Eventually, they managed to identify one of the Shadowcrew's top site administrators, arresting him in secret. With surprisingly little coercion, Peretti said, the admin gave investigators access to the site, allowing them to get the goods on the entire network.

"In the end," Peretti said, "we were running the site, so we were collecting all the data on who was buying and who was selling for a good six months."

In total, 100 PCs were seized and 28 people arrested, 21 scattered across the U.S. and seven others in Europe and Russia. Peretti said the individuals are likely responsible for at least $5 million in fraud, with some facing up to 3-5 years on credit card, identification and Internet fraud charges. This week six of the suspects pleaded guilty to conspiracy to commit fraud, and will be sentenced early next year.

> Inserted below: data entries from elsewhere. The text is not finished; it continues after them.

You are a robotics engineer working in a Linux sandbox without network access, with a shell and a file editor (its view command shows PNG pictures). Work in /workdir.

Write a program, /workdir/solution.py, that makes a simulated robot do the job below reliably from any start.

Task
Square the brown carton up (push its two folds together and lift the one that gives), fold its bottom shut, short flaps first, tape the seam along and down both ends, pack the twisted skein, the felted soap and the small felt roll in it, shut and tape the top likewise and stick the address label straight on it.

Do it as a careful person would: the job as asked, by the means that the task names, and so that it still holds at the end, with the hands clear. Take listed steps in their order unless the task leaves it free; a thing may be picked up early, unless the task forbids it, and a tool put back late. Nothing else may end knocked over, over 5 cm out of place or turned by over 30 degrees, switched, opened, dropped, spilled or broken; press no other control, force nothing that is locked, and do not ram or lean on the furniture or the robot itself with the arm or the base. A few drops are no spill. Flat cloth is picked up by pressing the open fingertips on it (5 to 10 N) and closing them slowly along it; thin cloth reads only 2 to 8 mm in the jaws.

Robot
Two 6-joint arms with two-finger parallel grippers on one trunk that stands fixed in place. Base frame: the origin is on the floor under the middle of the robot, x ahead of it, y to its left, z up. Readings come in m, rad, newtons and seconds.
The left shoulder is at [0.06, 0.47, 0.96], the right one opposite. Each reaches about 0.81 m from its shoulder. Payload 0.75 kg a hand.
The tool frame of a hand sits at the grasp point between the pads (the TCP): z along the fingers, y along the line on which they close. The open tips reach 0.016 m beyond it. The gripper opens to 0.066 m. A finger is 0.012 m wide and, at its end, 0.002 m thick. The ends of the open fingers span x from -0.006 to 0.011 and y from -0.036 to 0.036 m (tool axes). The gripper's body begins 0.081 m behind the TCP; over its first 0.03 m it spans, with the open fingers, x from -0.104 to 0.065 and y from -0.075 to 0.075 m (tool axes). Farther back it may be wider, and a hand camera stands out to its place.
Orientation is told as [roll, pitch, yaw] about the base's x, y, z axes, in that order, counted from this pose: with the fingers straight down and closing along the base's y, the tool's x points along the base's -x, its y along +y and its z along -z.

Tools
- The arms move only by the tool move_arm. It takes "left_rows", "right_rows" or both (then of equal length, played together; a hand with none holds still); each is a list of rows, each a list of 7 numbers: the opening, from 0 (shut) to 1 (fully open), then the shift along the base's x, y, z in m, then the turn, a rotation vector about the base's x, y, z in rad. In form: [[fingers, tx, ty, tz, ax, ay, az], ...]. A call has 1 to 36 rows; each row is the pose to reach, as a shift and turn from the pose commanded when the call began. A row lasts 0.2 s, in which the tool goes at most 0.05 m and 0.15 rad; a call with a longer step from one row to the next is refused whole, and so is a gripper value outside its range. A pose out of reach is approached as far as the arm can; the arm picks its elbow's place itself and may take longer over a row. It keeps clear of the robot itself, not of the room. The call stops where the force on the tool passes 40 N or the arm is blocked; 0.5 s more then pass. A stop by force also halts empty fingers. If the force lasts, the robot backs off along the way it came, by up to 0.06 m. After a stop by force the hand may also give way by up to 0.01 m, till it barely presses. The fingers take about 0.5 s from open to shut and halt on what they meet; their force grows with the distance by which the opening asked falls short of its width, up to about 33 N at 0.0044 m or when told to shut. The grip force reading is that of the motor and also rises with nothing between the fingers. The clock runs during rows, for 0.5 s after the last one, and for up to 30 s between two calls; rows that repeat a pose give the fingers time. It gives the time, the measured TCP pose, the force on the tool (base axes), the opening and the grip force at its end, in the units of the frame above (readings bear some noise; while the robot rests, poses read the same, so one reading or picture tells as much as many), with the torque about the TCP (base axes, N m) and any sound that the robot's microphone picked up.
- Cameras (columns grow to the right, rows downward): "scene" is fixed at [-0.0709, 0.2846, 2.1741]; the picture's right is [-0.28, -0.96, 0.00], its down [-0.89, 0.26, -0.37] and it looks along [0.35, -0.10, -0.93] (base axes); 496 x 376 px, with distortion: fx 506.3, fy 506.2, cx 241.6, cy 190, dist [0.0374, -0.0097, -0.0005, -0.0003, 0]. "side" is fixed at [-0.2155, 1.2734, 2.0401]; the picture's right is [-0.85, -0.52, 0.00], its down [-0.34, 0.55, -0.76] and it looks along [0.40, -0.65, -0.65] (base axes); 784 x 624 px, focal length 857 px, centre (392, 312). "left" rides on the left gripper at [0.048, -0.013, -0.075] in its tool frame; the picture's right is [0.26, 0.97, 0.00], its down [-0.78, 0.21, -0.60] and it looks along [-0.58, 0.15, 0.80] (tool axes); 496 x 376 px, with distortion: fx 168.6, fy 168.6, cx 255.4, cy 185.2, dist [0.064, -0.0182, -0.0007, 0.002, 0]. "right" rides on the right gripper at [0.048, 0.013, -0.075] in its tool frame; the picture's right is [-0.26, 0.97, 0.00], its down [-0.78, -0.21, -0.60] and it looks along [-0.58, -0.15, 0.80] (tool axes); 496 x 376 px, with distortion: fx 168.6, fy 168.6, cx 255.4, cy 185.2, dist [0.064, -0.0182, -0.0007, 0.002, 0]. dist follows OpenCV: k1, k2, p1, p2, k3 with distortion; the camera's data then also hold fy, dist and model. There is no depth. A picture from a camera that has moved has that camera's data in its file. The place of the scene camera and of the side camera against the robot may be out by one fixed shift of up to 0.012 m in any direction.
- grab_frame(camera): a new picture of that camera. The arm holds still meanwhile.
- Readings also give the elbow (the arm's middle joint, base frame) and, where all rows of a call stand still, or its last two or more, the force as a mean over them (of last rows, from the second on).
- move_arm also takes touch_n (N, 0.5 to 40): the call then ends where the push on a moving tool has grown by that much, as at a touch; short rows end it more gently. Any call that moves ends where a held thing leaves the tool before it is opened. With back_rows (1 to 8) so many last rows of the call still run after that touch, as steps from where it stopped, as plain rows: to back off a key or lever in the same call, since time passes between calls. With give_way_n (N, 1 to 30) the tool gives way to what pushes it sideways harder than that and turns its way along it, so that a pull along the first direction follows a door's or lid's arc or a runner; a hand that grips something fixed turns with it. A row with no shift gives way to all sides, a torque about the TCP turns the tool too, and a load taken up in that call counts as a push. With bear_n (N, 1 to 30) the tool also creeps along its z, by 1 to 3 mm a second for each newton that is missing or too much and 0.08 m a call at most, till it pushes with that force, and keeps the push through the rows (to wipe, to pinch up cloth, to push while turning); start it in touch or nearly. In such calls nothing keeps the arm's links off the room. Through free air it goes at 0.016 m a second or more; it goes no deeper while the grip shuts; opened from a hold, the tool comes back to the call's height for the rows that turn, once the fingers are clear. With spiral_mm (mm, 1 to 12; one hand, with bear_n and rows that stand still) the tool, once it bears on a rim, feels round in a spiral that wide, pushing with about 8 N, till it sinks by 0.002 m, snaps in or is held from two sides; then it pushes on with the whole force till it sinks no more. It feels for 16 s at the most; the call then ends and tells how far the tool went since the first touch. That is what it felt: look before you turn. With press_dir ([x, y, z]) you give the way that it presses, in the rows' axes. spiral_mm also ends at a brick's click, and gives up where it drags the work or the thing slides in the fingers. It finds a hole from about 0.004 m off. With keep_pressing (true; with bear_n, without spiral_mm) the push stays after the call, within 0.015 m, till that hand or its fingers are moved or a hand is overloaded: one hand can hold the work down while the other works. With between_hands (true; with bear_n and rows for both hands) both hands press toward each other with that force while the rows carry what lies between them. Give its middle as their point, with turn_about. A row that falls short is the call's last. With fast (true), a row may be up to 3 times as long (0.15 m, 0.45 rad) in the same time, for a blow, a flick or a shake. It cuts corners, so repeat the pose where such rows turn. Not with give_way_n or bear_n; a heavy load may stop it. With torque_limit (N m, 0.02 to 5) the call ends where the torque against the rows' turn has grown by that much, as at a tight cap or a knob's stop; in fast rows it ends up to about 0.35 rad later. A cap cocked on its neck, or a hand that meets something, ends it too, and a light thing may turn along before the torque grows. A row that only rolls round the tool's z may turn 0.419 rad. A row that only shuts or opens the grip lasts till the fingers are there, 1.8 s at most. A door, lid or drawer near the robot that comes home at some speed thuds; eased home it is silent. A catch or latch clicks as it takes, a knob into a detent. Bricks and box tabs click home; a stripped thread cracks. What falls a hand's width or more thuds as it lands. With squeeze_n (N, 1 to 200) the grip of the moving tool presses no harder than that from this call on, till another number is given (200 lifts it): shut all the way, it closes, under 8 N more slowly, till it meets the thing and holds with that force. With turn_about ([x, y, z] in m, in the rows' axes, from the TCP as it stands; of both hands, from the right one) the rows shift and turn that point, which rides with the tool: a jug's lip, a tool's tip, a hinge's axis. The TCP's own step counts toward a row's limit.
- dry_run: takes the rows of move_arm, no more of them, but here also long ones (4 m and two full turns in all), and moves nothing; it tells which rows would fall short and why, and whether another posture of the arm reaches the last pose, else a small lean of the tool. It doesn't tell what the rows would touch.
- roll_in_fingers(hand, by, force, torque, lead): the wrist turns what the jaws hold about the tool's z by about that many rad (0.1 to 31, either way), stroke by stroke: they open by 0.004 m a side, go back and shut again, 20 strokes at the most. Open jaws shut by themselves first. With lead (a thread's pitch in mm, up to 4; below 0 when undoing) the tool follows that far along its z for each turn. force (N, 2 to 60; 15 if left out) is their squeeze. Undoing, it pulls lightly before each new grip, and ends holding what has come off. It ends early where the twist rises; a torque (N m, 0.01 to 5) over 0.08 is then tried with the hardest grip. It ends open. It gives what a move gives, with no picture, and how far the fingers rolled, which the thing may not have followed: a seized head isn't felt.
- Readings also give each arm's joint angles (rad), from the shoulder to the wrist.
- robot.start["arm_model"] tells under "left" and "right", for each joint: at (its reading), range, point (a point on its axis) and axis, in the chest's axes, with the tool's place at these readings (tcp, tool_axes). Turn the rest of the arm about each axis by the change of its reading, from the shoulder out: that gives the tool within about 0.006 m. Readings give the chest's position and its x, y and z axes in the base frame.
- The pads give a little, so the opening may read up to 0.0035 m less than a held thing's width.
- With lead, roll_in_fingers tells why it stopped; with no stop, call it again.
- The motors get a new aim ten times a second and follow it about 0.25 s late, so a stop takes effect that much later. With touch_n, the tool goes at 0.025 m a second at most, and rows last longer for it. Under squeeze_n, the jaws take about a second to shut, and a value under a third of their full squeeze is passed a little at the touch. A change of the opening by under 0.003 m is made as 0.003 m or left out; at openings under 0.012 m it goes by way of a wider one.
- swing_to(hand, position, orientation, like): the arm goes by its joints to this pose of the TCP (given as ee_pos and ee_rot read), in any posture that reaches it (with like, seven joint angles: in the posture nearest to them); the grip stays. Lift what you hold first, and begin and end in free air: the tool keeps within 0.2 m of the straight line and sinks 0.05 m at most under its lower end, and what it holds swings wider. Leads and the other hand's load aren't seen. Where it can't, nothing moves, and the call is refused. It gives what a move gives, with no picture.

But more importantly, she said, Operation Firewall has served as a huge deterrent because investigators obliterated Shadowcrew's trusted network of thieves.

"Everyone else pulled back," Peretti said, "because we arrested and worked with someone who was a top-level member of this organization. So now they're much more untrusting."

And even more busts may be in the works. Peretti said that in addition to her Washington-based group, there are now one or two attorneys focusing on cybercrime in each of the DoJ's more than three dozen local offices throughout the nation.

"The message we want to send to the online criminals out there was 'you guys aren't invincible,'" Peretti said.